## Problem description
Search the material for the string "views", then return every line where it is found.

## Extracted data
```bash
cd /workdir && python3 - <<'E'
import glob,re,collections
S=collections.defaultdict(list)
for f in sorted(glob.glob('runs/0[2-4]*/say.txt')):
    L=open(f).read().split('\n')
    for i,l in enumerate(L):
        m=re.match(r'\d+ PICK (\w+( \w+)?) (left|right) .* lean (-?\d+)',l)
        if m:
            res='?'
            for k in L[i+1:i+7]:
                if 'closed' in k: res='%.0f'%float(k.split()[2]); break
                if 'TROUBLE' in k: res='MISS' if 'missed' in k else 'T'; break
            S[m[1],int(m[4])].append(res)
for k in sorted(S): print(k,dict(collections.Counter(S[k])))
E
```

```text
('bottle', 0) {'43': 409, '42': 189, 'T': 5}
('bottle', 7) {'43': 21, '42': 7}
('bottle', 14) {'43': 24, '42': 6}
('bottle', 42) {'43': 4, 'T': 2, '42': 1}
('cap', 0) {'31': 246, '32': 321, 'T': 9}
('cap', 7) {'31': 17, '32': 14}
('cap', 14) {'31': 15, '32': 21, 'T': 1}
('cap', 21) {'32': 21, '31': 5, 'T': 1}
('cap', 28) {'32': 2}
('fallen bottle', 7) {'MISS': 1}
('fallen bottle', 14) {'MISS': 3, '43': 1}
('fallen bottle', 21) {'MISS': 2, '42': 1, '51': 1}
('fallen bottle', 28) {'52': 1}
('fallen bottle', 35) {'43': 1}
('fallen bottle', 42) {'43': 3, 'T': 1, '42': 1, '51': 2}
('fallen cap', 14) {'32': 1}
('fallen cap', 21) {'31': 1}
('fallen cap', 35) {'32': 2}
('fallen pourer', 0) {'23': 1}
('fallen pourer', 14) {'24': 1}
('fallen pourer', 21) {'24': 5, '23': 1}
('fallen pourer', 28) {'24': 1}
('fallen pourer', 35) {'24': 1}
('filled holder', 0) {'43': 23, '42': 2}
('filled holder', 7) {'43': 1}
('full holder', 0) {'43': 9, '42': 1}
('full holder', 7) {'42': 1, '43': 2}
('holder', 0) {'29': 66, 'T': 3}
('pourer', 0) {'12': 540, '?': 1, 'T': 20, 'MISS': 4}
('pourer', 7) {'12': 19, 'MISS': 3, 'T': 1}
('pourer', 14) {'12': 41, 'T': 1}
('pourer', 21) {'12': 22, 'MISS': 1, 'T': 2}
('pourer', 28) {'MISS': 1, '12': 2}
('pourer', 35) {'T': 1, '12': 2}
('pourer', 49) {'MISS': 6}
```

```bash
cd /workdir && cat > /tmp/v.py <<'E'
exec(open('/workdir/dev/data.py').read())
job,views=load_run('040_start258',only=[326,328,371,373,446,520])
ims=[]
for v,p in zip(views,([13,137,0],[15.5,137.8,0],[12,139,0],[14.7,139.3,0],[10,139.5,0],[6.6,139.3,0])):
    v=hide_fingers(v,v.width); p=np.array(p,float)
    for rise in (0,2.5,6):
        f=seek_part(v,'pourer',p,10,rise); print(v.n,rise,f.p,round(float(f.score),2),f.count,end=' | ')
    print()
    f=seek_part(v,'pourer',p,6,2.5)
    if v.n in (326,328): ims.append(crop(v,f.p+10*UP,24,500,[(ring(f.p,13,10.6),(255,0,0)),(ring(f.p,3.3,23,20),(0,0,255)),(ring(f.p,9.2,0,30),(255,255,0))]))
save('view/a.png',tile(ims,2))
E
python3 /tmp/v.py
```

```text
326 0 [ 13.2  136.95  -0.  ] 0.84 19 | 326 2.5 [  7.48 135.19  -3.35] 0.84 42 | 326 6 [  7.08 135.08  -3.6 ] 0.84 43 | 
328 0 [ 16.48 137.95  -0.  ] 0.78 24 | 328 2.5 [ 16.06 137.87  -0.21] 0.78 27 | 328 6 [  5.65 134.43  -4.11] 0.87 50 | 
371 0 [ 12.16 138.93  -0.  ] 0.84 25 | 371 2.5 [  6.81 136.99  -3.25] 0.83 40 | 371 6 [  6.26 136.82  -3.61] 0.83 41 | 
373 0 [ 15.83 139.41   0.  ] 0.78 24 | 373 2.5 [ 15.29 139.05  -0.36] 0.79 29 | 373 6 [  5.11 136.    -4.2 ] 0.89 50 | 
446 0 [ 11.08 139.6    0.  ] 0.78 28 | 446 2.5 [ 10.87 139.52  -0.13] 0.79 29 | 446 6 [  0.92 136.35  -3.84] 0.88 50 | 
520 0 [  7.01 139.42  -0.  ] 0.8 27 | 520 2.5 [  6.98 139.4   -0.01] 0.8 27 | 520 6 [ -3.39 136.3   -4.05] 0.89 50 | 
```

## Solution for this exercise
job,views=load_run('040_start258',only=[326,328,371,373,446,520])
for v,p in zip(views,([13,137,0],[15.5,137.8,0],[12,139,0],[14.7,139.3,0],[10,139.5,0],[6.6,139.3,0])):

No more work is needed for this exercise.